C’est pourquoi, dans ce moment crucial où se joue le succès des luttes contre la réforme des retraites et la LPPR, nous appelons à ce que nos collègues titulaires de l’ESR cessent leurs activités de recherche et d’enseignement, et mettent en place des caisses de grèves pour soutenir les précaires.


Le CRESPPA déclare le laboratoire mobilisé contre la réforme des retraites et le projet de Loi de Programmation Pluriannuelle de la Recherche (LPPR)

Si elle était appliqué en l’état, la loi sur la réforme des retraites conduirait à :

  • l’allongement de la durée des carrières, avec le passage du départ à la retraite de 62,5 à 64 ans (avec l’introduction d’une décote) ;
  • la baisse des pensions ;
  • la remise en cause de la logique de solidarité nationale, fondement du principe de retraite par répartition.
    Ce projet de loi entraînerait une dégradation des conditions de vie des futur.es retraité.es (baisse du pouvoir d’achat, départ tardif à la retraite).

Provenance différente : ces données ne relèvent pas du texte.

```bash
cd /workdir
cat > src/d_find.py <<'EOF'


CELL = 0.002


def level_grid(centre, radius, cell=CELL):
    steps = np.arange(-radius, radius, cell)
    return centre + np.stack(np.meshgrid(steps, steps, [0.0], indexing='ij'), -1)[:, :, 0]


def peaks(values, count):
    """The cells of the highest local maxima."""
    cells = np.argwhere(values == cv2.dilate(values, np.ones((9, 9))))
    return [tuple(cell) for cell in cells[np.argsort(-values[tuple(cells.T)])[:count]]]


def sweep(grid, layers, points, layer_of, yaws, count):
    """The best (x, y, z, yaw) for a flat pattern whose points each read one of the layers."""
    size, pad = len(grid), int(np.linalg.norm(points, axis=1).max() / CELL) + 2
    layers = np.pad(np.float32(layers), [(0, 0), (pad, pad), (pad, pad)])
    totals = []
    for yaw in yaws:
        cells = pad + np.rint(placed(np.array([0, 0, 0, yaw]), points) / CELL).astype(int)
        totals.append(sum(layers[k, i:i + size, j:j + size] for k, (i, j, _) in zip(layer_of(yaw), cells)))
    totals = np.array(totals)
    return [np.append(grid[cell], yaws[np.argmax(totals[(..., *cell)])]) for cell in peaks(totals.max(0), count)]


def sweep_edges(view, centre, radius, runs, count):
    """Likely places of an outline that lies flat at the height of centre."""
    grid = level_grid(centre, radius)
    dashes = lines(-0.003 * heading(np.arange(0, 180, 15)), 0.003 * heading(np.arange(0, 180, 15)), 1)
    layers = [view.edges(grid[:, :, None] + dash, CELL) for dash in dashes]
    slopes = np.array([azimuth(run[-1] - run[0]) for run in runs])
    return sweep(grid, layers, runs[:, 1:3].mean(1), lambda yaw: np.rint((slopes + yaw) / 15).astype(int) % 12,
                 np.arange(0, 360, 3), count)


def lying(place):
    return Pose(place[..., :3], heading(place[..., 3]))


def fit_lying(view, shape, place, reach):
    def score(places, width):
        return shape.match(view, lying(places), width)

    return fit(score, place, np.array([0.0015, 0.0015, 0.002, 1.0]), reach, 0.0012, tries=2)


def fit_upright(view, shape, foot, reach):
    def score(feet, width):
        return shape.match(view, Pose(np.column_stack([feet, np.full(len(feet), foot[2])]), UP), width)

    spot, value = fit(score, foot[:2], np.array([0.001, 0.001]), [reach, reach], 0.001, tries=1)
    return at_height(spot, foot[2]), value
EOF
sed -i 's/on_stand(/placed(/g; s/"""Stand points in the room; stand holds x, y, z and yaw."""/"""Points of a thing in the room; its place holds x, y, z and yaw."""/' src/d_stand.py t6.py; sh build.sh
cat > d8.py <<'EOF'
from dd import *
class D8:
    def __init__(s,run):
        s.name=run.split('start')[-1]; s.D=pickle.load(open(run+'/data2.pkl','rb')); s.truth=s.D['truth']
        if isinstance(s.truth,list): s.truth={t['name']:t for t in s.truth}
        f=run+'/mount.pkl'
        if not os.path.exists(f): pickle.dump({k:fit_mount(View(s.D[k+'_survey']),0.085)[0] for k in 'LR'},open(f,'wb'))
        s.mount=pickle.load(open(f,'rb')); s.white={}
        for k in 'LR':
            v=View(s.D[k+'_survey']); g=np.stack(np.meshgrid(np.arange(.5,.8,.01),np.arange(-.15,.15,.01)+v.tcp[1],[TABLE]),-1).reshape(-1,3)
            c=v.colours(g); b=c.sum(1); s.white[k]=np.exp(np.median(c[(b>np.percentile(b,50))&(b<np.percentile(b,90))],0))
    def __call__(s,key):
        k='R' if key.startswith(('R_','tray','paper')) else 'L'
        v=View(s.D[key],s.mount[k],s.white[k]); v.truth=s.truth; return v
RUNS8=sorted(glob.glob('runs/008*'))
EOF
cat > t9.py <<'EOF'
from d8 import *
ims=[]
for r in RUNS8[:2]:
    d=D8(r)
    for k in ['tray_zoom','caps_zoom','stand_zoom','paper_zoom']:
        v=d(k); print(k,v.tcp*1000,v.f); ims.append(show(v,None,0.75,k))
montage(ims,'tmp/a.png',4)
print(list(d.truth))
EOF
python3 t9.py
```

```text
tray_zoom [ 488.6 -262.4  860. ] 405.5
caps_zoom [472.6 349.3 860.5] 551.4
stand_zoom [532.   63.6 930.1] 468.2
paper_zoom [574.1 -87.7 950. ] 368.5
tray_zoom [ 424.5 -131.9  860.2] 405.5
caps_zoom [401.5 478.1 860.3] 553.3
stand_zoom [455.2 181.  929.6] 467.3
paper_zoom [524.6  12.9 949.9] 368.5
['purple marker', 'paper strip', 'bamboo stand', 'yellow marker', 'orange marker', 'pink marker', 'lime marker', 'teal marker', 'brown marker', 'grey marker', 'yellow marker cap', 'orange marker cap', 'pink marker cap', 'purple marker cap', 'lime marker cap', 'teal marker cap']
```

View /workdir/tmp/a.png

De son côté, le projet de LPPR annonce :

  • la remise en cause du statut des Enseignant.e.s-Chercheur.e.s et des Chercheur.e.s avec la disparition de la référence aux 192h équivalent TD ;
  • l’amplification de la contractualisation et de la précarisation dans l’ESR (tenure tracks, CDI de projets, etc.) et des personnels BIATSS et ITA ;
  • la remise en cause des fonctions du CNU et de la collégialité́ de l’évaluation des carrières par les pairs (ces fonctions seraient alors assurées par les universités, ce qui ouvrirait la voie à des logiques localistes).
    Cette réforme généralise la précarisation, asservit toute pensée à la logique managériale, anéantit la liberté d’étude et de recherche.

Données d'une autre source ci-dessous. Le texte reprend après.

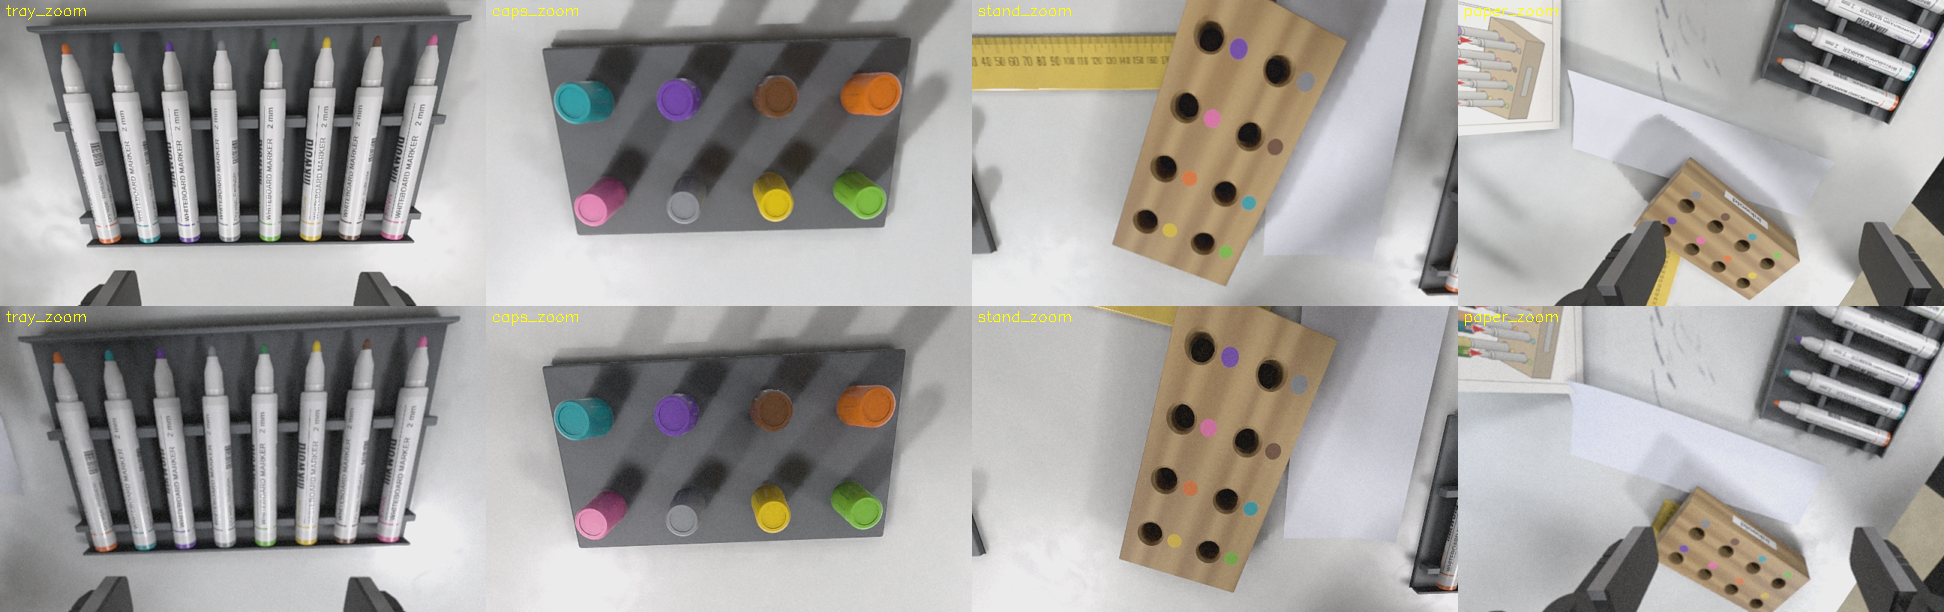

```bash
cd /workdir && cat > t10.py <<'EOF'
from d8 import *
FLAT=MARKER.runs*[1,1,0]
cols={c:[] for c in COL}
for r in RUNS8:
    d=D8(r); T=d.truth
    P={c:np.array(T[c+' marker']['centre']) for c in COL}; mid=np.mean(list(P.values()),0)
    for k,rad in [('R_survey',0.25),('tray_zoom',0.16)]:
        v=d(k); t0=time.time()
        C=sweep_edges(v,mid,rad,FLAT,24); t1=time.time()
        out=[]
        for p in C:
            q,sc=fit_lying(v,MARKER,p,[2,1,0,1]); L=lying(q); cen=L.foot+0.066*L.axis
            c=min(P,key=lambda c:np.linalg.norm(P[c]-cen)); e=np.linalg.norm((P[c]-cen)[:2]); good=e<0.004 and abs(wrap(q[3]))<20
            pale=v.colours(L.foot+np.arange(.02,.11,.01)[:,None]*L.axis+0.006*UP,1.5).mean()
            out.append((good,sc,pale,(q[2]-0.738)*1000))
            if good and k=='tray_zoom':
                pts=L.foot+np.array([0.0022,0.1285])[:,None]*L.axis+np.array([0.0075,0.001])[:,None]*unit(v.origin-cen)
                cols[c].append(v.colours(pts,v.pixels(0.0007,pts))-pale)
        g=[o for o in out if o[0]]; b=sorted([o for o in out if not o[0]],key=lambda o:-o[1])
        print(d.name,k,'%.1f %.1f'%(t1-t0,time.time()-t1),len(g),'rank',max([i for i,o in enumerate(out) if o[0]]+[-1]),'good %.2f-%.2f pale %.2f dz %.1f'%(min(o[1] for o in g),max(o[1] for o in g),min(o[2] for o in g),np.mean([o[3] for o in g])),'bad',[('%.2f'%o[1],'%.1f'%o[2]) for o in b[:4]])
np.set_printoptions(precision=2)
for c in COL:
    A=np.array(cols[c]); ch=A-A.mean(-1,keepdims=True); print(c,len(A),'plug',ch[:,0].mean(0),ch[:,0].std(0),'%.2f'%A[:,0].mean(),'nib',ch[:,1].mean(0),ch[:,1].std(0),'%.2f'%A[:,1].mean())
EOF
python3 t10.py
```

DANS CES CONDITIONS, IL EST IMPENSABLE DE FAIRE COMME SI DE RIEN N’ÉTAIT EN REPRENANT LES COURS ET EN PARTICIPANT AU FONCTIONNEMENT HABITUEL DE L’UNIVERSITÉ ET DES INSTITUTIONS DE RECHERCHE

Nous appelons donc dès à présent tou.te.s les collègues, personnels de l’ESR, précaires ou titulaires, à :

  • RENDRE VISIBLE LEUR MOBILISATION dans leurs signatures électroniques et réponses automatiques d’absence (cf. suggestion ci-après)
    « J’accuse réception de votre message. Étant mobilisé.e contre le projet de loi de programmation pluriannuelle de la recherche et contre le projet de réforme des retraites, j’ai strictement réduit mes activités d’enseignement et de recherche, et ne suis donc pas en mesure de vous répondre dans l’immédiat »
  • PRATIQUER LA GRÈVE DE LA RECHERCHE : suspendre les activités scientifiques (reporter les colloques et journées d’étude, suspendre le travail d’expertise et d’évaluation, refuser de siéger dans les différentes instances de l’ESR, etc.)
  • SE JOINDRE À OU RELAYER À L’ÉCHELLE DES DÉPARTEMENTS PÉDAGOGIQUES la mobilisation sous la forme de différentes actions (report des examens, réunion d’information auprès des étudiant.e.s, rétention des notes, etc.)

NOUS APPELONS ENFIN À PARTICIPER AUX JOURNÉES DE MOBILISATION NATIONALE, AINSI QU’AUX ACTIONS DE SOUTIEN AUX GRÉVISTES DE LA RATP ET DE LA SNCF EN ÎLE-DE-FRANCE (PIQUETS, CAISSES DE GRÈVE, AG, ETC.)